The TrainForTrade Port Management Program consists of three networks – Spanish, English and French – based on the primary languages of those involved. Started in 1996 in ports in the French-speaking African nations of Benin, Gabon, and Senegal, the program has since expanded to more than 200 ports in 34 countries in Africa, Asia and Latin America.

Cork, Dublin and Belfast signed up to support the English-speaking members, which are currently Ghana and Nigeria in Africa, and Indonesia, Malaysia and the Philippines in Asia.

“For over 10 years now, our port partners from Ireland and Northern Ireland have played a central role in fostering the activities of the English-speaking network of the port management program,” said UNCTAD Deputy Secretary-General Isabelle Durant. “Their support has produced impressive outputs” which include the training of more than 850 senior and mid-level managers.

But the impact goes beyond numbers, and the training course has become a “major change-maker” in the career of graduates, Ms.
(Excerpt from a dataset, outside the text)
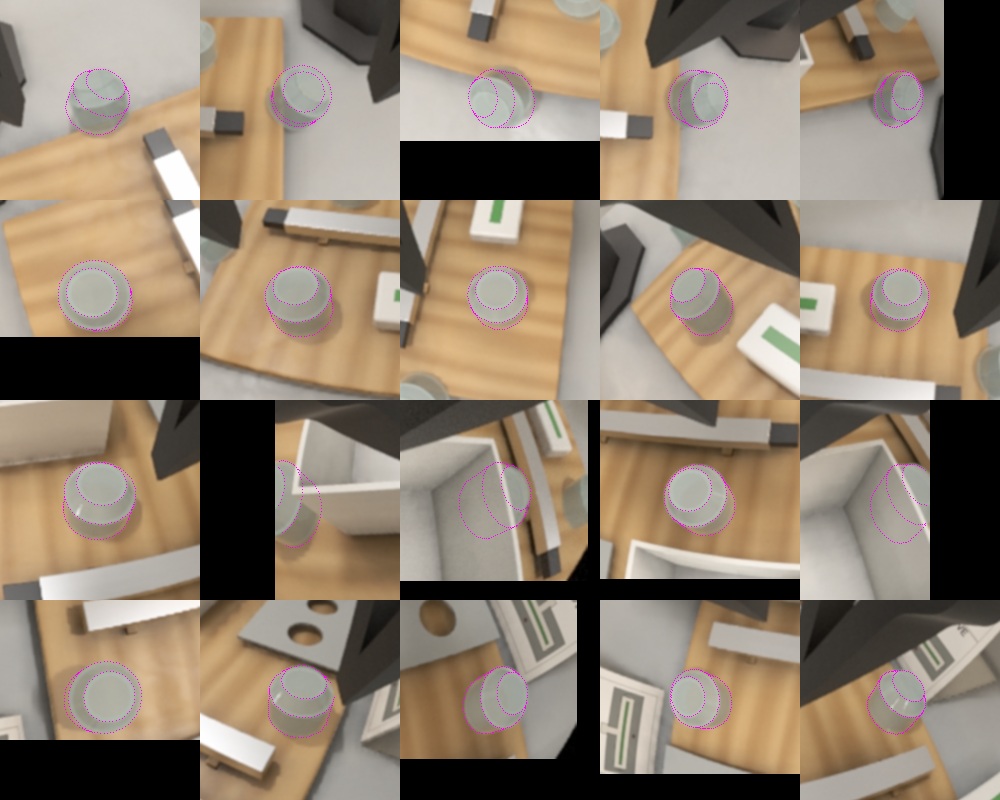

Durant said, citing the example of Ghana, where the ports and harbors authority has made the course mandatory for promotion and increased responsibilities for middle managers.

Under the agreement, the ports of Belfast, Cork, and Dublin commit to help update the course material, host training of trainers workshops for instructors in Africa and Asia, organize coordination meetings, send senior managers to lead training modules in ports in Africa and Asia, and support the development of a digital platform for the program.

For the representatives of the three ports, it’s as much about learning as it is about teaching. “We get as much from this program as we give,” said O’Regan.